Vrijwel gelijktijdig
schreven Lenin en Luxemburg hun sociale kritiek op de
gezondheidszorg en op de sociaal-psychologische
omstandigheden van het opkomend kapitalisme. Hun
kritiek verschilt, al naar gelang de omstandigheden
van het Russische landarbeidersproletariaat en de
verburgerlijkte kleine man die zich onder de vleugels
van de opkomende grote industrie in de stad veilig
waant. Beider kritiek laat evenwel dezelfde vraag
zien. Het kapitalisme verstoot zijn onrendabele
leden, wanneer dat het beste uitkomt. Sociaal gevoel
bestaat, maar is in laatste instantie aan rendement
ondergeschikt.
En dan nu leven we
inderdaad 100 jaar na de constateringen van Lenin en
Luxemburg. Lenins landarbeiders en hun kinderen
werden door het kapitaal ziekgemaakt en soms de dood
ingedreven, door extreme uitbuiting. Luxemburgs
blinde arbeidsongeschikte en zijn kinderen vonden de
dood door vervreemding, fysiek en psychisch lijden.

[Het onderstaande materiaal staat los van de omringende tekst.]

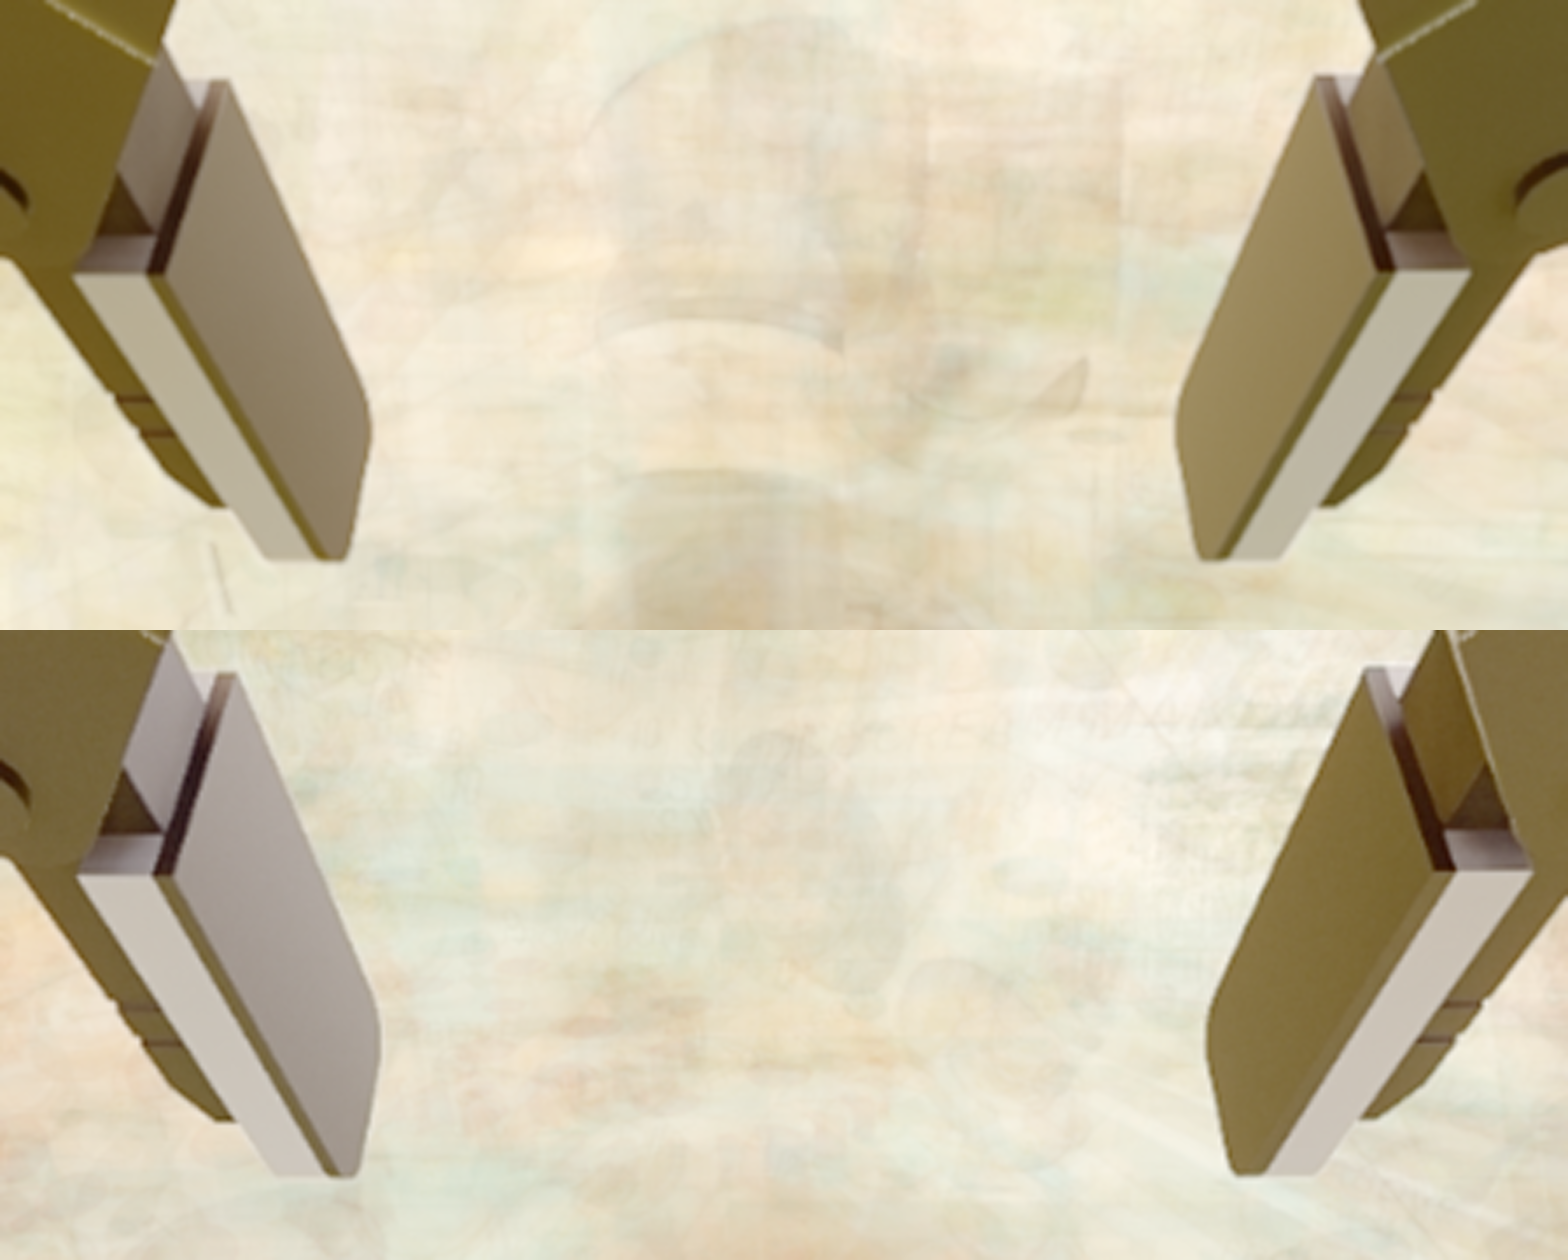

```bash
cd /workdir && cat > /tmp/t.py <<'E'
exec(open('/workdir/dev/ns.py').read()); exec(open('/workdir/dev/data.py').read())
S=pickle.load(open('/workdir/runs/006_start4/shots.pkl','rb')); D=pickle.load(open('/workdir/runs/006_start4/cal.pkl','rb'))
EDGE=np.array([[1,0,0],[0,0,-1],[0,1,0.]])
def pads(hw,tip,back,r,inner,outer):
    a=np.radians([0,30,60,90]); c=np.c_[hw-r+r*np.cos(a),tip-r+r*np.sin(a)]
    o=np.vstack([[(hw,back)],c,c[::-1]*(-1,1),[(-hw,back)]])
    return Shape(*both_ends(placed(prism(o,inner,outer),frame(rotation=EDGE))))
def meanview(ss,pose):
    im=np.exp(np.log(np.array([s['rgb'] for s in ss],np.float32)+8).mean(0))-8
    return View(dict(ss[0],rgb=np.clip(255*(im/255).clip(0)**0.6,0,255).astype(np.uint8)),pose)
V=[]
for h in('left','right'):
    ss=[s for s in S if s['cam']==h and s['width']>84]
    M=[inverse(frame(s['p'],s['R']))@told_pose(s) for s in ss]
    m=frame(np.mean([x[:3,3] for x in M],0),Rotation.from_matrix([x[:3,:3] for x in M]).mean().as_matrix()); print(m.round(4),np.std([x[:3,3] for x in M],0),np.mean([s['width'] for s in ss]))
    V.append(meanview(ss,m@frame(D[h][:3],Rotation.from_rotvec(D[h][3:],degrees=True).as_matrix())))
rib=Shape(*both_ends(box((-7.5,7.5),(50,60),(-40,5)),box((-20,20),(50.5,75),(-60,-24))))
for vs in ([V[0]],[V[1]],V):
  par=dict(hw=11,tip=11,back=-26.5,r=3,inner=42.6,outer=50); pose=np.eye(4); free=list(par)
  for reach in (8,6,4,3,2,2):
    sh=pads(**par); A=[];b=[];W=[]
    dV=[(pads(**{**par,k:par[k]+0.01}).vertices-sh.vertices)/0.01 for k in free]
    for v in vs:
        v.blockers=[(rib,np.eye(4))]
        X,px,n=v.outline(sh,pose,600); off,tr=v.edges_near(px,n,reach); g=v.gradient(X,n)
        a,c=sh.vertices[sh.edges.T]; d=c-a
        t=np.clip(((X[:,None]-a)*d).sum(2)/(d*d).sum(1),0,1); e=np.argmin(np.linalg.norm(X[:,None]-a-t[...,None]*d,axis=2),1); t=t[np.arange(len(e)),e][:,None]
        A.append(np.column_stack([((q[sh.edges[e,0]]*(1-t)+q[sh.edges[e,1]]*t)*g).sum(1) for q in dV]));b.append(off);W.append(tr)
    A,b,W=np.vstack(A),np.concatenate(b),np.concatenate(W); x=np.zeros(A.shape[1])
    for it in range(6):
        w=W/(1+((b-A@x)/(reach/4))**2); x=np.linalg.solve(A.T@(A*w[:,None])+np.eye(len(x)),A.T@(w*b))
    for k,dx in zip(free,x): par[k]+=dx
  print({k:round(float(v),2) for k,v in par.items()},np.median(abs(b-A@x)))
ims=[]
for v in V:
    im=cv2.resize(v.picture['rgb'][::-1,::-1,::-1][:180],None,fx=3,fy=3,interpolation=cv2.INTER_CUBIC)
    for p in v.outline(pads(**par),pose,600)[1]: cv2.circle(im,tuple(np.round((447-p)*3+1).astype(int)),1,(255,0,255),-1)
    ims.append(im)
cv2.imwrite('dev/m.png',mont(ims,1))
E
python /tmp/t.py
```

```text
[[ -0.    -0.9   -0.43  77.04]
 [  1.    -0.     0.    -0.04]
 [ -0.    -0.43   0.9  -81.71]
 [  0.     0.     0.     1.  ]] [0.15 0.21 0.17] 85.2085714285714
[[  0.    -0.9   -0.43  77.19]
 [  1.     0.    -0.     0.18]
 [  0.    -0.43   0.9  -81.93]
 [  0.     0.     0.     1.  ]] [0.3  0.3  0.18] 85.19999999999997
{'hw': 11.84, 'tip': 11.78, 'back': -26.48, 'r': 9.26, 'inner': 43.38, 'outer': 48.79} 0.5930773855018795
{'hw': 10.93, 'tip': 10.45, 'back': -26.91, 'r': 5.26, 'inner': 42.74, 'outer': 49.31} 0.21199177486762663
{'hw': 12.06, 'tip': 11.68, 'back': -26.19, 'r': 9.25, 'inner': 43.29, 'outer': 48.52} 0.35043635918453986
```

Nu, in 1999, een tijd van grote werkdruk in vrijwel
alle particuliere en overheidssectoren, wil het
ziekteverzuim begrijpelijk maar niet zakken, is in
Nederland zelfs wat gestegen van 5,1 procent naar 5,6
procent van 1997 naar 1998.
Wie is daarvoor
verantwoordelijk? De ondernemers niet, zeggen ze. Ook
niet voor een groter of kleiner deel? Voor de
werkgeversorganisaties MKB en VNO-NCW is het
duidelijk. (14) Financiële prikkels moeten de
hedendaagse arbeider op blijven zwepen. Ziekte dient
bestraft. Volledige doorbetaling van salarissen aan
zieke werknemers moet worden afgeschaft, zo menen de
dappere heren werkgevers. Ze zullen er in de
wandelgangen wel een sociaal verhaal omheen prutsen,
het harde feit van hun inzet staat er wél. Arbeid,
gezondheid, welzijn, inderdaad een oude kwestie.
10. R. Luxemburg,
Gesammelte Werke, deel 1, 1893-1905, eerste helft van
deel 1, Dietz Verlag Berlin DDR, 1979, pp. 467-470,
Nur ein Menschenleben!
11. R. Luxemburg, Nur ein Menschenleben!, p. 468.
2. R. Luxemburg, Nur ein Menschenleben!, p. 469.
3. R. Luxemburg, Nur ein Menschenleben!, P. 469.
4. Zie De Volkskrant van 28 april 1999, Werkgevers
willen korten op salaris bij ziekte.